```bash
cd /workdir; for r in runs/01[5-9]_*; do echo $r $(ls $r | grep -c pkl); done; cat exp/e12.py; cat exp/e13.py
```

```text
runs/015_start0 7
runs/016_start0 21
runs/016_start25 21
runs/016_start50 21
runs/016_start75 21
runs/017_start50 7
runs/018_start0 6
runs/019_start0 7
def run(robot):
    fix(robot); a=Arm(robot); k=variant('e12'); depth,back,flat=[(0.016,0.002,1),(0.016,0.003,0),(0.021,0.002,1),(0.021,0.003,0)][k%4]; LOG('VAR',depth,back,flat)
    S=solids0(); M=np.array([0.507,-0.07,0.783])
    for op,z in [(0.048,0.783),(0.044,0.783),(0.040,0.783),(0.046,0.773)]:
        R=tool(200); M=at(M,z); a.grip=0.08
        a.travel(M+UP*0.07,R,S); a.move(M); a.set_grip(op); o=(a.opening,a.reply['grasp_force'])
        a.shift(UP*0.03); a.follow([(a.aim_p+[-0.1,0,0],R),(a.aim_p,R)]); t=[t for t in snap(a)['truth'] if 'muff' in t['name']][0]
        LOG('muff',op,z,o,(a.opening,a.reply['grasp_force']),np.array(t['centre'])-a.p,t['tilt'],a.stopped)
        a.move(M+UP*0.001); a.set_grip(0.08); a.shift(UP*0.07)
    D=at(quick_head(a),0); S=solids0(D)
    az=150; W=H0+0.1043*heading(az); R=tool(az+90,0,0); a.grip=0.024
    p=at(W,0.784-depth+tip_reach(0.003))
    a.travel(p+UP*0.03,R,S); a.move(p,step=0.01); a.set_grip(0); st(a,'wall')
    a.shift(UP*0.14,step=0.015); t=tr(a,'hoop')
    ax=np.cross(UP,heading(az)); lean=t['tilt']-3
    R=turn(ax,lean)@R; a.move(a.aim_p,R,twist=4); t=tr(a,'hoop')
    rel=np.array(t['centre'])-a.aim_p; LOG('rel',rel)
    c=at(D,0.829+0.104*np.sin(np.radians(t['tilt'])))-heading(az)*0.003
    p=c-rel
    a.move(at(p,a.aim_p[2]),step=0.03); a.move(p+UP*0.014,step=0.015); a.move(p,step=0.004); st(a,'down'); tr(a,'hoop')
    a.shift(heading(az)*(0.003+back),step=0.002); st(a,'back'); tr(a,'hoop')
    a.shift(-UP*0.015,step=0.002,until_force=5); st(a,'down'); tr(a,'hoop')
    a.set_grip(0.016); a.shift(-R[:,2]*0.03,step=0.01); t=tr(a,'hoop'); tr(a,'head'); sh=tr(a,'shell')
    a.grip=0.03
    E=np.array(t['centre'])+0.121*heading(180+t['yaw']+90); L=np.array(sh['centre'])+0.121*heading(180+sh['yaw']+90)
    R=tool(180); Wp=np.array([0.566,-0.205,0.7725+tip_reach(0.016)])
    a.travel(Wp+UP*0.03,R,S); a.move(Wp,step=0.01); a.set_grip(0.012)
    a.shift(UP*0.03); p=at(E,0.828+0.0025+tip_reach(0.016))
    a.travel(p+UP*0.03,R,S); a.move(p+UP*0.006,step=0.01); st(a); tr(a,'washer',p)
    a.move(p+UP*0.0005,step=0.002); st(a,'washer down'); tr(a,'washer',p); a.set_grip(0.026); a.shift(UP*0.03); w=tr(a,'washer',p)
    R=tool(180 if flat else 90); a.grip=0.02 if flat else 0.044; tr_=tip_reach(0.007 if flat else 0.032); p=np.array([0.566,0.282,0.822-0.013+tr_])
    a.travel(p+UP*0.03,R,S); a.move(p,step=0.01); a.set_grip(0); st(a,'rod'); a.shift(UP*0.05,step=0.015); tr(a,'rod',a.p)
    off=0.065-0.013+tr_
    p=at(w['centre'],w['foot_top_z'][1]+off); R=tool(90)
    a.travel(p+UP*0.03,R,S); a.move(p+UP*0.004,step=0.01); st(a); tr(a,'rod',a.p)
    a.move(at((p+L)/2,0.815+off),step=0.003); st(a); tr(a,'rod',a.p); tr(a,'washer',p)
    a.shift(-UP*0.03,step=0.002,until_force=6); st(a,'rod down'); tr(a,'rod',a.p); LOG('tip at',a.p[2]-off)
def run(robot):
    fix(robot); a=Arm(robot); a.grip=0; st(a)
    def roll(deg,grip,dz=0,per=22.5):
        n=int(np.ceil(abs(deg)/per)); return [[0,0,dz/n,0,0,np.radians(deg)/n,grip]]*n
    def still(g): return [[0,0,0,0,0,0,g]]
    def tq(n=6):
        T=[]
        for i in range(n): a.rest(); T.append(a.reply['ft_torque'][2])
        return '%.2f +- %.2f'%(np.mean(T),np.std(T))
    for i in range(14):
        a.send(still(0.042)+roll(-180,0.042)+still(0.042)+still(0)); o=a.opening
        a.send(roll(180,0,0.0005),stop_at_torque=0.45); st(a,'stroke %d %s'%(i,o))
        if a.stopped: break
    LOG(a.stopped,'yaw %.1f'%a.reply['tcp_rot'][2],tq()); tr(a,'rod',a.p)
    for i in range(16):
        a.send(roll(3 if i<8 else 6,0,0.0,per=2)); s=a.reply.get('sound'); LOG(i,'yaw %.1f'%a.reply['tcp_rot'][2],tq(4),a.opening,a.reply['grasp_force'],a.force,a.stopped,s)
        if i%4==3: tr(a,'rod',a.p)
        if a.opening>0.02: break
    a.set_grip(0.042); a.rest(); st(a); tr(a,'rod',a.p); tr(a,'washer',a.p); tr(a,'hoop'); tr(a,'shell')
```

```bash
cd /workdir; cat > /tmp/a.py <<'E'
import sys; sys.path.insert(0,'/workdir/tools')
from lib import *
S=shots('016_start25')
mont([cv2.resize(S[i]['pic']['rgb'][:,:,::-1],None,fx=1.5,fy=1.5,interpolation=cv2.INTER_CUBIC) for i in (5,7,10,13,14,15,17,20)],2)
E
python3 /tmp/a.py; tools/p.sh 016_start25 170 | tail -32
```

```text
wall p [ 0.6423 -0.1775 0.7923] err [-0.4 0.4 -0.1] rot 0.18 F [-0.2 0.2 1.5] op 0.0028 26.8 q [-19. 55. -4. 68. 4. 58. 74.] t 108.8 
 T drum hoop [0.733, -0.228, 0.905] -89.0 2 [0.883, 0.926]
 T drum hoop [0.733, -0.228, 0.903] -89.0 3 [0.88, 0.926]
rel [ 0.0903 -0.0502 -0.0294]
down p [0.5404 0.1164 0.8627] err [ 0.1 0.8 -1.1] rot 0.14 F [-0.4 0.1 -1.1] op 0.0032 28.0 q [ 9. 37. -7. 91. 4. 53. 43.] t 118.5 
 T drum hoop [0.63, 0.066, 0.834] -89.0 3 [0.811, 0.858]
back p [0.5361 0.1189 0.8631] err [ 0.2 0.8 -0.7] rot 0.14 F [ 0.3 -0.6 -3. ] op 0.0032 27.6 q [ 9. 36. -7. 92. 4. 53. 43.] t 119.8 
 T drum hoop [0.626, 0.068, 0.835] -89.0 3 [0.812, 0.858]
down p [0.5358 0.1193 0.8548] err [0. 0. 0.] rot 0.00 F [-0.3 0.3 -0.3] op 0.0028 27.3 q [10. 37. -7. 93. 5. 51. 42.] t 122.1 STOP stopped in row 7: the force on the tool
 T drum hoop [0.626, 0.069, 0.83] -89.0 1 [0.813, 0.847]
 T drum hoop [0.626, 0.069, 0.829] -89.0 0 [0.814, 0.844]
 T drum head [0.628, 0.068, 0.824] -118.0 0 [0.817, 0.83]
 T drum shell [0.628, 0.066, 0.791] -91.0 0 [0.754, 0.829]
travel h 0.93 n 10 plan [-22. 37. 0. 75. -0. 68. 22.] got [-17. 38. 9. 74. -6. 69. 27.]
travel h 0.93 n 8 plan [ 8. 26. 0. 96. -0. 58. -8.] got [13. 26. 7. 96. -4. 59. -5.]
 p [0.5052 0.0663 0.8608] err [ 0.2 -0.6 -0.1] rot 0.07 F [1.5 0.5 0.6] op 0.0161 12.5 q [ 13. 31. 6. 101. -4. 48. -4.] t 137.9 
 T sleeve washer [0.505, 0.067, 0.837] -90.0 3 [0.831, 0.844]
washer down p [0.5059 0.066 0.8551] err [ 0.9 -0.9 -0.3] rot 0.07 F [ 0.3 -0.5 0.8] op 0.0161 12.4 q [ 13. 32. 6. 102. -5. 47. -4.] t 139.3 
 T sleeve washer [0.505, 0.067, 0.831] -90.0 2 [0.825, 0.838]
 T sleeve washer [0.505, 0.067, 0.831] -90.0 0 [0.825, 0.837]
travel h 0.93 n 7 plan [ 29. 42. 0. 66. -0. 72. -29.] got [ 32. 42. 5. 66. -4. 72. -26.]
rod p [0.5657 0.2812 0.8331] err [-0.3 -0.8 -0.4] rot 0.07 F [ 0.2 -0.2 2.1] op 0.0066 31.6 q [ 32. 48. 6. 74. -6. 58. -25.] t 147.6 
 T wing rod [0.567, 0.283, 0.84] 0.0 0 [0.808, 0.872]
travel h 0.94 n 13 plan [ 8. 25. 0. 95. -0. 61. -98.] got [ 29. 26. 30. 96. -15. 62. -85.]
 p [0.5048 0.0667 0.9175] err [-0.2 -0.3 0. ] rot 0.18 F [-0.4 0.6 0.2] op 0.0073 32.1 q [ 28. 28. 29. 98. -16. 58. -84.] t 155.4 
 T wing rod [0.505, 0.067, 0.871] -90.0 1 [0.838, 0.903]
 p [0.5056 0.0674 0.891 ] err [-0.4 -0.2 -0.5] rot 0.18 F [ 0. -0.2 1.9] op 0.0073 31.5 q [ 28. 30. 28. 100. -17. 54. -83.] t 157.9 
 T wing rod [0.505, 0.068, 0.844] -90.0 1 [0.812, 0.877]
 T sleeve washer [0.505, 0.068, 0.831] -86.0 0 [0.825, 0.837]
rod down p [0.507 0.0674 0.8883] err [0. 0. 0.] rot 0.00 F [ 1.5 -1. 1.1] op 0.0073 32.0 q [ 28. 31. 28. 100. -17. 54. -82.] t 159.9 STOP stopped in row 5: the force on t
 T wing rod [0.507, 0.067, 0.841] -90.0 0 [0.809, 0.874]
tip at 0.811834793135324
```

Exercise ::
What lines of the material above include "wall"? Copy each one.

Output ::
    a.travel(p+UP*0.03,R,S); a.move(p,step=0.01); a.set_grip(0); st(a,'wall')
wall p [ 0.6423 -0.1775 0.7923] err [-0.4 0.4 -0.1] rot 0.18 F [-0.2 0.2 1.5] op 0.0028 26.8 q [-19. 55. -4. 68. 4. 58. 74.] t 108.8 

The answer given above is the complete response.